Tag: ETH Moodle

Moodle is more interactive than ever with H5P

Task: Mark the security measures for this aircraft

H5P is a special toolset that enables teachers to enrich their Moodle courses. Teachers can firstly add interactive elements in Moodle content and secondly adjust the visual appearance of Moodle course pages. Both can enhance the learning process.

Research shows that digital learning is most effective when students interact with content, answer questions and most importantly, get immediate feedback. The critically important feedback loop that is naturally present in face-to-face learning is often missing in digital learning environments. Students want to find out immediately if their answer was correct or not. By providing performance feedback during digital learning, teachers can provide learners with a sense of the real-world consequences of decisions students make. Therefor the vast array of available interactive elements is especially important, since it offers options for almost every learning situation.

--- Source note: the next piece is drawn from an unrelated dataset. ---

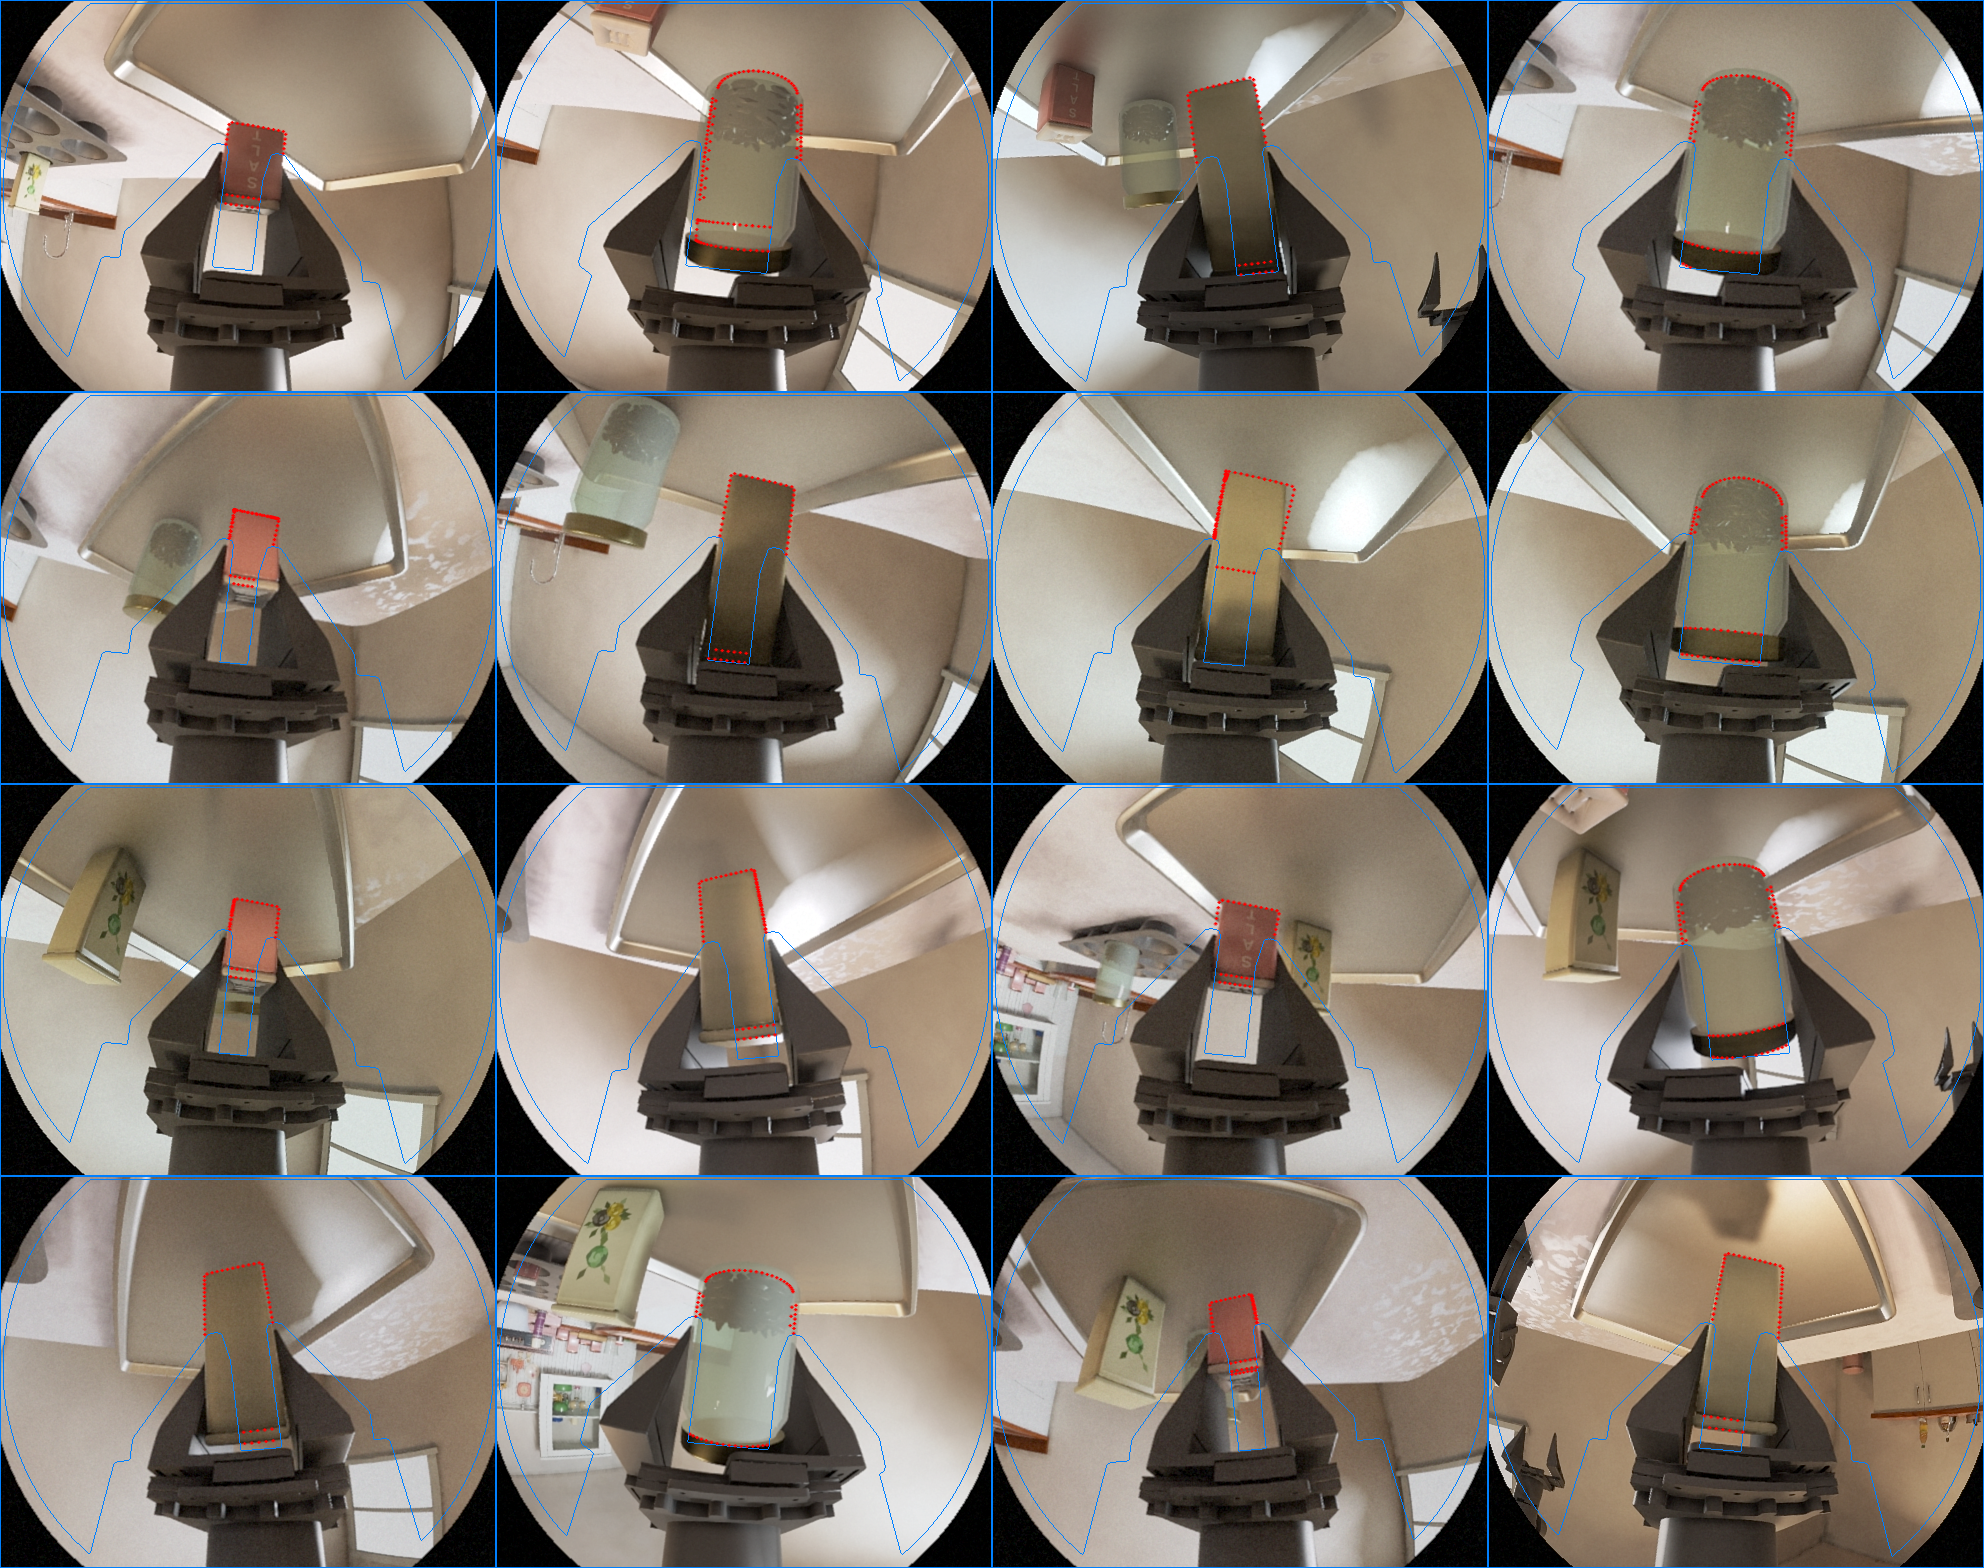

Effective digital learning should also provide learners with realistic practice opportunities; for example, simulations, scenario-based decision making, case-based evaluations, and authentic exercises.

Use H5P’s interactive elements to support reflection, application, rehearsal, elaboration, contextualisation, debate, evaluation, synthesisation, and so on. Focus on using H5P to add interaction and attractive graphic elements. H5P is not recommended for graded activities as tech savvy students can download and analyse the resulting XML file.

Example elements to increase interactivity

Select interactive elements, such as “Agamotto” which compares images as shown below.

“Find multiple hotspots” invites students to point out important aspects in images. Example: Find all the vegetables in this picture.

Or you can add a structural element to your course by adding the element “Accordion” which enables you to create collapsable paragraphs.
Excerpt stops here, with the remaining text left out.